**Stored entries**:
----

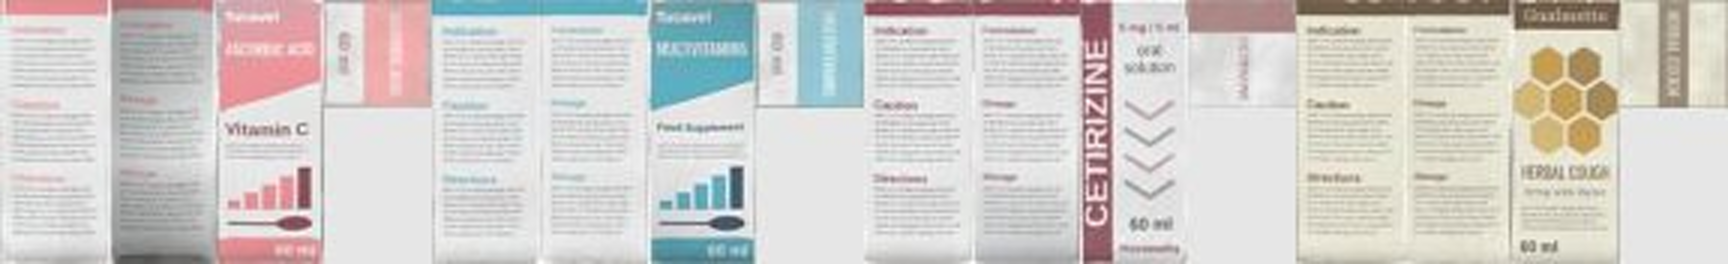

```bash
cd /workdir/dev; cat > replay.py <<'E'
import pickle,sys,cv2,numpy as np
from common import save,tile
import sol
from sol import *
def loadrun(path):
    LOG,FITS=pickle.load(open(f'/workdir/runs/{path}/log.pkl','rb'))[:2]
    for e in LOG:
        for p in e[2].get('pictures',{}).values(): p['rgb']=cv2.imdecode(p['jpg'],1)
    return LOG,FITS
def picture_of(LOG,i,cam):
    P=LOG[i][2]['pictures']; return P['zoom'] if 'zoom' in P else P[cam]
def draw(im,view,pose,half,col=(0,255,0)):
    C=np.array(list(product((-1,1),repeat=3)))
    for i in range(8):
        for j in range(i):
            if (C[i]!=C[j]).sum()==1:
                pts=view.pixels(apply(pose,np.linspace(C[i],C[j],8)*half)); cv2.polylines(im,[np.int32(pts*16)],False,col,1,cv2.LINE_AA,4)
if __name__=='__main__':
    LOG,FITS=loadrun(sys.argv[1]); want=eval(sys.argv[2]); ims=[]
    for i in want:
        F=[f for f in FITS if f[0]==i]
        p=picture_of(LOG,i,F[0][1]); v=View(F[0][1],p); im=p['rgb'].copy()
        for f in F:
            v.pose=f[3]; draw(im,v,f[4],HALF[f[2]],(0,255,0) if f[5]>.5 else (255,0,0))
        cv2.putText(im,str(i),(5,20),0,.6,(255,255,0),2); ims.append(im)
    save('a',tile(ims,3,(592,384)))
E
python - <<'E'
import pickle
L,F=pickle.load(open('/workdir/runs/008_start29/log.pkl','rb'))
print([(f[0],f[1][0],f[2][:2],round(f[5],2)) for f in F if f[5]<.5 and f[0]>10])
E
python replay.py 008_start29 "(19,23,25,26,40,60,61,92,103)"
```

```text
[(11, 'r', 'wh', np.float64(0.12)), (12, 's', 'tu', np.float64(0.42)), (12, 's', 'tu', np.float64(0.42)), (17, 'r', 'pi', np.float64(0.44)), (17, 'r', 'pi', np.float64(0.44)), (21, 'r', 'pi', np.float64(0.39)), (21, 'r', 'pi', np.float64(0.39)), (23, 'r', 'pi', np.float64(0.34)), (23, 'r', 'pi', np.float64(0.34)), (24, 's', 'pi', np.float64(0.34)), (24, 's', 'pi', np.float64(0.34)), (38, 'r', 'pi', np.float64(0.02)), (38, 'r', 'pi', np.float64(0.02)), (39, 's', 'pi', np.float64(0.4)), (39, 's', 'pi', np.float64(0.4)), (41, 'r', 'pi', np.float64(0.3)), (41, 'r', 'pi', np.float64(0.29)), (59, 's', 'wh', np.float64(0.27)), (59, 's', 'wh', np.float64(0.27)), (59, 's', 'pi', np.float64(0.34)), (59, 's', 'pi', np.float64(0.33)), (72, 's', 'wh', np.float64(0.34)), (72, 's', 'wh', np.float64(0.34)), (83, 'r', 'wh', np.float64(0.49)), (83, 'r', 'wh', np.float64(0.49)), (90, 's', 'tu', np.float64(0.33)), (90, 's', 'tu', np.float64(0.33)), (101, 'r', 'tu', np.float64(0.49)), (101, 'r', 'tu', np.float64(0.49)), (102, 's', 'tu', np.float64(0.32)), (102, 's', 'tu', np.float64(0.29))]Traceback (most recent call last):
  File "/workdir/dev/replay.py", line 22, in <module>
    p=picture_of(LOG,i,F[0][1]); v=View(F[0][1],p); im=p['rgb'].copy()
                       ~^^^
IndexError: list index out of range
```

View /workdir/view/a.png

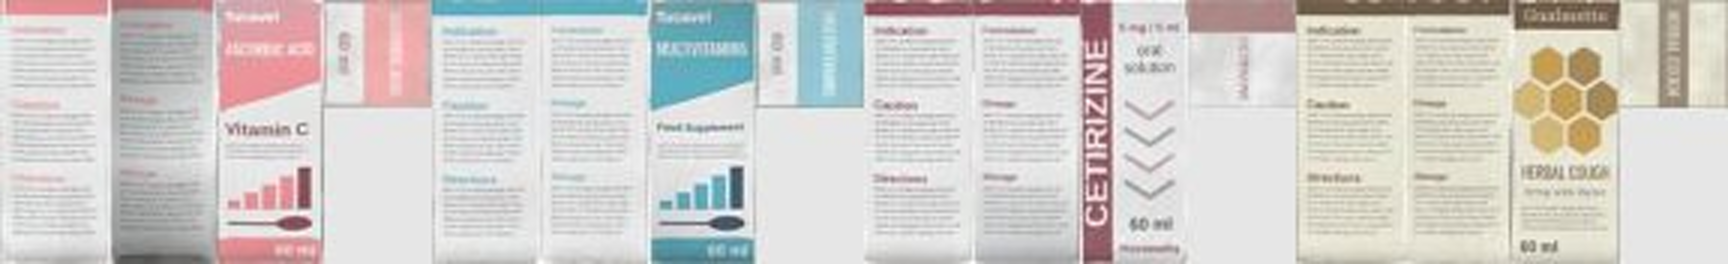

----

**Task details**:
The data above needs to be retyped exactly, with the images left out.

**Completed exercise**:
```bash
cd /workdir/dev; cat > replay.py <<'E'
import pickle,sys,cv2,numpy as np
from common import save,tile
import sol
from sol import *
def loadrun(path):
    LOG,FITS=pickle.load(open(f'/workdir/runs/{path}/log.pkl','rb'))[:2]
    for e in LOG:
        for p in e[2].get('pictures',{}).values(): p['rgb']=cv2.imdecode(p['jpg'],1)
    return LOG,FITS
def picture_of(LOG,i,cam):
    P=LOG[i][2]['pictures']; return P['zoom'] if 'zoom' in P else P[cam]
def draw(im,view,pose,half,col=(0,255,0)):
    C=np.array(list(product((-1,1),repeat=3)))
    for i in range(8):
        for j in range(i):
            if (C[i]!=C[j]).sum()==1:
                pts=view.pixels(apply(pose,np.linspace(C[i],C[j],8)*half)); cv2.polylines(im,[np.int32(pts*16)],False,col,1,cv2.LINE_AA,4)
if __name__=='__main__':
    LOG,FITS=loadrun(sys.argv[1]); want=eval(sys.argv[2]); ims=[]
    for i in want:
        F=[f for f in FITS if f[0]==i]
        p=picture_of(LOG,i,F[0][1]); v=View(F[0][1],p); im=p['rgb'].copy()
        for f in F:
            v.pose=f[3]; draw(im,v,f[4],HALF[f[2]],(0,255,0) if f[5]>.5 else (255,0,0))
        cv2.putText(im,str(i),(5,20),0,.6,(255,255,0),2); ims.append(im)
    save('a',tile(ims,3,(592,384)))
E
python - <<'E'
import pickle
L,F=pickle.load(open('/workdir/runs/008_start29/log.pkl','rb'))
print([(f[0],f[1][0],f[2][:2],round(f[5],2)) for f in F if f[5]<.5 and f[0]>10])
E
python replay.py 008_start29 "(19,23,25,26,40,60,61,92,103)"
```

```text
[(11, 'r', 'wh', np.float64(0.12)), (12, 's', 'tu', np.float64(0.42)), (12, 's', 'tu', np.float64(0.42)), (17, 'r', 'pi', np.float64(0.44)), (17, 'r', 'pi', np.float64(0.44)), (21, 'r', 'pi', np.float64(0.39)), (21, 'r', 'pi', np.float64(0.39)), (23, 'r', 'pi', np.float64(0.34)), (23, 'r', 'pi', np.float64(0.34)), (24, 's', 'pi', np.float64(0.34)), (24, 's', 'pi', np.float64(0.34)), (38, 'r', 'pi', np.float64(0.02)), (38, 'r', 'pi', np.float64(0.02)), (39, 's', 'pi', np.float64(0.4)), (39, 's', 'pi', np.float64(0.4)), (41, 'r', 'pi', np.float64(0.3)), (41, 'r', 'pi', np.float64(0.29)), (59, 's', 'wh', np.float64(0.27)), (59, 's', 'wh', np.float64(0.27)), (59, 's', 'pi', np.float64(0.34)), (59, 's', 'pi', np.float64(0.33)), (72, 's', 'wh', np.float64(0.34)), (72, 's', 'wh', np.float64(0.34)), (83, 'r', 'wh', np.float64(0.49)), (83, 'r', 'wh', np.float64(0.49)), (90, 's', 'tu', np.float64(0.33)), (90, 's', 'tu', np.float64(0.33)), (101, 'r', 'tu', np.float64(0.49)), (101, 'r', 'tu', np.float64(0.49)), (102, 's', 'tu', np.float64(0.32)), (102, 's', 'tu', np.float64(0.29))]Traceback (most recent call last):
  File "/workdir/dev/replay.py", line 22, in <module>
    p=picture_of(LOG,i,F[0][1]); v=View(F[0][1],p); im=p['rgb'].copy()
                       ~^^^
IndexError: list index out of range
```

View /workdir/view/a.png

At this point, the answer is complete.